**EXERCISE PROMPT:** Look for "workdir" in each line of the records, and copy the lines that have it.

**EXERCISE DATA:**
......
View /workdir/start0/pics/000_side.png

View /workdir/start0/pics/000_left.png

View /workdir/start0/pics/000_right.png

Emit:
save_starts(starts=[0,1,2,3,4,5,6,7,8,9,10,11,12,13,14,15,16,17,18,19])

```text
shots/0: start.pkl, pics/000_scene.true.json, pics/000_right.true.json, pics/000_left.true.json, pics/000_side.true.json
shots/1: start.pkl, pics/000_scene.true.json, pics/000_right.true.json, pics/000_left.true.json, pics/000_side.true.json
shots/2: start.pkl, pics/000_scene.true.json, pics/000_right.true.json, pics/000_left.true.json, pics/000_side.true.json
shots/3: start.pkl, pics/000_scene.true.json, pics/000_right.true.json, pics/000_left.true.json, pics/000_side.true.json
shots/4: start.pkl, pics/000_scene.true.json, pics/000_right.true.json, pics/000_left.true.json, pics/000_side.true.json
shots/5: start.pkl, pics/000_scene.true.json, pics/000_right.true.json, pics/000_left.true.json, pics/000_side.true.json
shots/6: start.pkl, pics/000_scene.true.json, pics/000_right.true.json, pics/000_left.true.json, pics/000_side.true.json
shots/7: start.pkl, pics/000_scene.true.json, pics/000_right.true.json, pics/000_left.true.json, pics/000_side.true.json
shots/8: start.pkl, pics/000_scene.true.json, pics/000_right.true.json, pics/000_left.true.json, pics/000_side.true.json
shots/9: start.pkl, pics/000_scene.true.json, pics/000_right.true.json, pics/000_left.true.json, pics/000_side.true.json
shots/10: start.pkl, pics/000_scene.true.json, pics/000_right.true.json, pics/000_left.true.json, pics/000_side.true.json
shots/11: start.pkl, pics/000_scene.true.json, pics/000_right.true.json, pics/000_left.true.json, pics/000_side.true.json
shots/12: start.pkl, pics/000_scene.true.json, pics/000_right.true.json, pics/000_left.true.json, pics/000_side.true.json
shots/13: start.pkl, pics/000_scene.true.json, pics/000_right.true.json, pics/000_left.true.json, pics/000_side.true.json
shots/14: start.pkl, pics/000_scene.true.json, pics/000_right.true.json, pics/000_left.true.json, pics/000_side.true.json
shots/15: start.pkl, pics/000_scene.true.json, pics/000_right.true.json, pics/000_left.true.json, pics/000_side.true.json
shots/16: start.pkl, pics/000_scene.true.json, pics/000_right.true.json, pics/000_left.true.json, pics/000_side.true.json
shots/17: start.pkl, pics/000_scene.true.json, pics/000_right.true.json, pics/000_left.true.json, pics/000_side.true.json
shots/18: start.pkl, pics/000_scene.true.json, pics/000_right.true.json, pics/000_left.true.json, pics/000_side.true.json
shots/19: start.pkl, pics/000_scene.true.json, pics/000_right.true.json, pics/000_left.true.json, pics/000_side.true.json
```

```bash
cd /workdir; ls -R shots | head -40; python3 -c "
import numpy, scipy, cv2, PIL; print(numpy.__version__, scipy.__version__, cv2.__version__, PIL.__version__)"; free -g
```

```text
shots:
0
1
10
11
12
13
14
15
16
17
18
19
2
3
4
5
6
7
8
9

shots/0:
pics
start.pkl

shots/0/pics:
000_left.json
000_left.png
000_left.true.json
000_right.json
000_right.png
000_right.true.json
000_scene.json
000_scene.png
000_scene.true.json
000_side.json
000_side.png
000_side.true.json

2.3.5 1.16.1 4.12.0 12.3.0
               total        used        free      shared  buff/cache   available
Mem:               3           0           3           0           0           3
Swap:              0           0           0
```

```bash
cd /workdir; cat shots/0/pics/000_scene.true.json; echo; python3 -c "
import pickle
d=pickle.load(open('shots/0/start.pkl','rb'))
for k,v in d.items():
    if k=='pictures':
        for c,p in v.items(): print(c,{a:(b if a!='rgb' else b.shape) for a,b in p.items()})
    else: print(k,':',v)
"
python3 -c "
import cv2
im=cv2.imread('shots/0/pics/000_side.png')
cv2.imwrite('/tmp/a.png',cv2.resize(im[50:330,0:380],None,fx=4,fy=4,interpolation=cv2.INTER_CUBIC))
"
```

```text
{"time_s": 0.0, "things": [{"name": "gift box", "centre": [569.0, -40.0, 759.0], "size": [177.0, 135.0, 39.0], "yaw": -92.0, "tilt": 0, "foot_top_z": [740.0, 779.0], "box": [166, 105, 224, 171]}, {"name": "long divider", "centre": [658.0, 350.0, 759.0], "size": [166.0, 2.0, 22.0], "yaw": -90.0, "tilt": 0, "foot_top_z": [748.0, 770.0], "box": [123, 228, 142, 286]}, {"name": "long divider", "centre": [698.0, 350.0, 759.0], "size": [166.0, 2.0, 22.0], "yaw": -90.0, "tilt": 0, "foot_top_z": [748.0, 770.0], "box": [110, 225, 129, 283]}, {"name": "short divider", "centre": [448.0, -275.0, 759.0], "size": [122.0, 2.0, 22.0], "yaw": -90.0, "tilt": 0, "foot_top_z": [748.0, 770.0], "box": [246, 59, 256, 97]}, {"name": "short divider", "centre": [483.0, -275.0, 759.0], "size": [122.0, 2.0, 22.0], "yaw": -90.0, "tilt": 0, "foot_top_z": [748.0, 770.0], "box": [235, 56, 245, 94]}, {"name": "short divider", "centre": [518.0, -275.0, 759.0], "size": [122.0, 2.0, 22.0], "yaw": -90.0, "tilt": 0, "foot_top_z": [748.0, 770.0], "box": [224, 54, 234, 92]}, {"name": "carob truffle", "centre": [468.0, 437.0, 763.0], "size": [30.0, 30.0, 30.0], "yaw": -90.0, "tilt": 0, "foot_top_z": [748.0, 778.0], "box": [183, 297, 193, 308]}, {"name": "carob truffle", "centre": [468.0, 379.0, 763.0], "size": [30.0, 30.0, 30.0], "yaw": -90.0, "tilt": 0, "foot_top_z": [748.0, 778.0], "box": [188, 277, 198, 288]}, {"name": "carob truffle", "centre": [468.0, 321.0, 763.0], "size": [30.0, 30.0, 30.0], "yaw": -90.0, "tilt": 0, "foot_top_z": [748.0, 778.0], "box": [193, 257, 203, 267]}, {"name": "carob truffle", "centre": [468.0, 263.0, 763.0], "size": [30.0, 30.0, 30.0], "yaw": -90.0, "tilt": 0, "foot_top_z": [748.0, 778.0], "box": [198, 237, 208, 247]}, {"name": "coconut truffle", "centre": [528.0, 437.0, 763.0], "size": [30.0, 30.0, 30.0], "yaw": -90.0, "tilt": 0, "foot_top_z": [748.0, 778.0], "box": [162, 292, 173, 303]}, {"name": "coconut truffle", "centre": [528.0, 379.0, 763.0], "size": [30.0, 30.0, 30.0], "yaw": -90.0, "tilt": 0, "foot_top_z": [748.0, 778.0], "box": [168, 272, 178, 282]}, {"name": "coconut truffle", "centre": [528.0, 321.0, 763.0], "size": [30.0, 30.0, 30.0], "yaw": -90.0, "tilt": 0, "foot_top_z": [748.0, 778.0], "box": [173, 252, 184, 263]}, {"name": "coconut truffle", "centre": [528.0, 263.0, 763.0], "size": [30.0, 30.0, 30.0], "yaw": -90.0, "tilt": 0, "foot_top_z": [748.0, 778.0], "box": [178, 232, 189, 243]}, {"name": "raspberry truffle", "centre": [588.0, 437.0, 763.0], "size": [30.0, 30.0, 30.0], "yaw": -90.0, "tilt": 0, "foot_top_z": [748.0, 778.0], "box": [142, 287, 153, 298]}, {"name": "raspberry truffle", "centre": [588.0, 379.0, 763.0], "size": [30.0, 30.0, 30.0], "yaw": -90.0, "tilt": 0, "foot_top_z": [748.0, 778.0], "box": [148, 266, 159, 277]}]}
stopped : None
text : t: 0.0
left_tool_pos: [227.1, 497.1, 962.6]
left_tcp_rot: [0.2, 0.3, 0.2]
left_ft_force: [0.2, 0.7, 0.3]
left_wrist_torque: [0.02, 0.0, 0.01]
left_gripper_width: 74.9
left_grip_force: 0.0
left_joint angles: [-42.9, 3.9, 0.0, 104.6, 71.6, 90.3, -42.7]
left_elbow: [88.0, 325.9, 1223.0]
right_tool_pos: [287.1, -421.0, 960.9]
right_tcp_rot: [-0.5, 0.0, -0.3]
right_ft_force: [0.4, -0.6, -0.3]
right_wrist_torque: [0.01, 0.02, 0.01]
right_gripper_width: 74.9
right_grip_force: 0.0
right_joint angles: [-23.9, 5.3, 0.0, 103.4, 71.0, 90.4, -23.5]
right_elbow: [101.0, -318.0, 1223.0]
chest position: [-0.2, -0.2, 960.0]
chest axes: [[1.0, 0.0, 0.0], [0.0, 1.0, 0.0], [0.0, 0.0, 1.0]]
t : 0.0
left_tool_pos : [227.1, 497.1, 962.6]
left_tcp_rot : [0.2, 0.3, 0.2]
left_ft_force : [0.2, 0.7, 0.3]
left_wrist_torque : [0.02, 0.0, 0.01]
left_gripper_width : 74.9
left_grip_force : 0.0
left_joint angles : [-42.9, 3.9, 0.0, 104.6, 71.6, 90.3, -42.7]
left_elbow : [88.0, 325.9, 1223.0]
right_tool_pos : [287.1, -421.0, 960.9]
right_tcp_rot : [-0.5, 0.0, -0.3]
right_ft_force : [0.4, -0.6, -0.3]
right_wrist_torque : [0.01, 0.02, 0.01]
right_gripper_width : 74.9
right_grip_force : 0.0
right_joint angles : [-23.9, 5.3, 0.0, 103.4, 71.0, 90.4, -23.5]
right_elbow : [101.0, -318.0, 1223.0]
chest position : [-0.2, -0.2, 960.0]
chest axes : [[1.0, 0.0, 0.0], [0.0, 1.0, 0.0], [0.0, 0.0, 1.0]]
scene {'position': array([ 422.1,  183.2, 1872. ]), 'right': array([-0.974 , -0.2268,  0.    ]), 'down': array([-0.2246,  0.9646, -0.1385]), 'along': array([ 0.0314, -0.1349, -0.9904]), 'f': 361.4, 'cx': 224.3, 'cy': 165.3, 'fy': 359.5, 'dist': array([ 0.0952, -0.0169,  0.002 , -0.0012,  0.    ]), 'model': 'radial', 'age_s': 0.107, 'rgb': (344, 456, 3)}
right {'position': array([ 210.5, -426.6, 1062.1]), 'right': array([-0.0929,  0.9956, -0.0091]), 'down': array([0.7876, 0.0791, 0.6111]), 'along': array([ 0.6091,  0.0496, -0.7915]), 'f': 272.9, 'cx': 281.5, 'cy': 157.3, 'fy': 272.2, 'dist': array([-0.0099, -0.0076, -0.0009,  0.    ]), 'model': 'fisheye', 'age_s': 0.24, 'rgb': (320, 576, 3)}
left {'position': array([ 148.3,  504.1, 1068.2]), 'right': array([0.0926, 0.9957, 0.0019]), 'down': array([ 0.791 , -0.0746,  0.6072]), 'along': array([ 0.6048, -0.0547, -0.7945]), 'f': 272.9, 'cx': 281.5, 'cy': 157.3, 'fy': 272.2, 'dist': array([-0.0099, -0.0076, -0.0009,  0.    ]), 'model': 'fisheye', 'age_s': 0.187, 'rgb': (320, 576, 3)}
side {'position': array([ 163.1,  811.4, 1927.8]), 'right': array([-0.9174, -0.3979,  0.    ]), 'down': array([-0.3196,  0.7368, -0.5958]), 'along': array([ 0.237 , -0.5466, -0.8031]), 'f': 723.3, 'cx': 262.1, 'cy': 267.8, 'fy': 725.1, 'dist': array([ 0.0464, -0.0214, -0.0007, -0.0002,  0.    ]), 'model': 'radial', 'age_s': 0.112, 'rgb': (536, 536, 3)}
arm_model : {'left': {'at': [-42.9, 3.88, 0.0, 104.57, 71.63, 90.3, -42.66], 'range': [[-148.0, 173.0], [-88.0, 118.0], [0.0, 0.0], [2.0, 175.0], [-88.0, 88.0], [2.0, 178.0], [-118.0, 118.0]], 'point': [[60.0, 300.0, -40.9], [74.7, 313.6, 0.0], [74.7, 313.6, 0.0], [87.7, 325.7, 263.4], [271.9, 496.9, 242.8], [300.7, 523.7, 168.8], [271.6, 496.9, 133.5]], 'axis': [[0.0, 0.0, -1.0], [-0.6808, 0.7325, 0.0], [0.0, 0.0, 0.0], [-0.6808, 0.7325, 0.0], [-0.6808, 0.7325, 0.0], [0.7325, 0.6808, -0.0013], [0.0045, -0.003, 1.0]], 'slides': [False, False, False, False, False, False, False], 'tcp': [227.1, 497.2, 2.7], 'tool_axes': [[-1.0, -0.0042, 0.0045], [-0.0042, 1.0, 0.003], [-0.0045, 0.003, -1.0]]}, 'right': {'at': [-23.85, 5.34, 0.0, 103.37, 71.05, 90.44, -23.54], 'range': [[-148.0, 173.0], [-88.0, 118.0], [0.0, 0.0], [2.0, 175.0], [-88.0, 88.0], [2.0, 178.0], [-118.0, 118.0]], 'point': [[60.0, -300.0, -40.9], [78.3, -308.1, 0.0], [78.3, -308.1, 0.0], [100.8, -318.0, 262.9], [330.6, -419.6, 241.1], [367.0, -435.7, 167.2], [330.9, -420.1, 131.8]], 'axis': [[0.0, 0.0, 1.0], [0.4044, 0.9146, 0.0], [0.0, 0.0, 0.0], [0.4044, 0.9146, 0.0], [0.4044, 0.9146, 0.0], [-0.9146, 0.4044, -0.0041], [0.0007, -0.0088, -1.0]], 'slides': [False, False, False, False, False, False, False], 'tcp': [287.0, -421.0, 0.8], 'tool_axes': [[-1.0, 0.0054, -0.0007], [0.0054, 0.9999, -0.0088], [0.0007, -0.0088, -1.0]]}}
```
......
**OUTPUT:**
View /workdir/start0/pics/000_side.png
View /workdir/start0/pics/000_left.png
View /workdir/start0/pics/000_right.png
cd /workdir; ls -R shots | head -40; python3 -c "
cd /workdir; cat shots/0/pics/000_scene.true.json; echo; python3 -c "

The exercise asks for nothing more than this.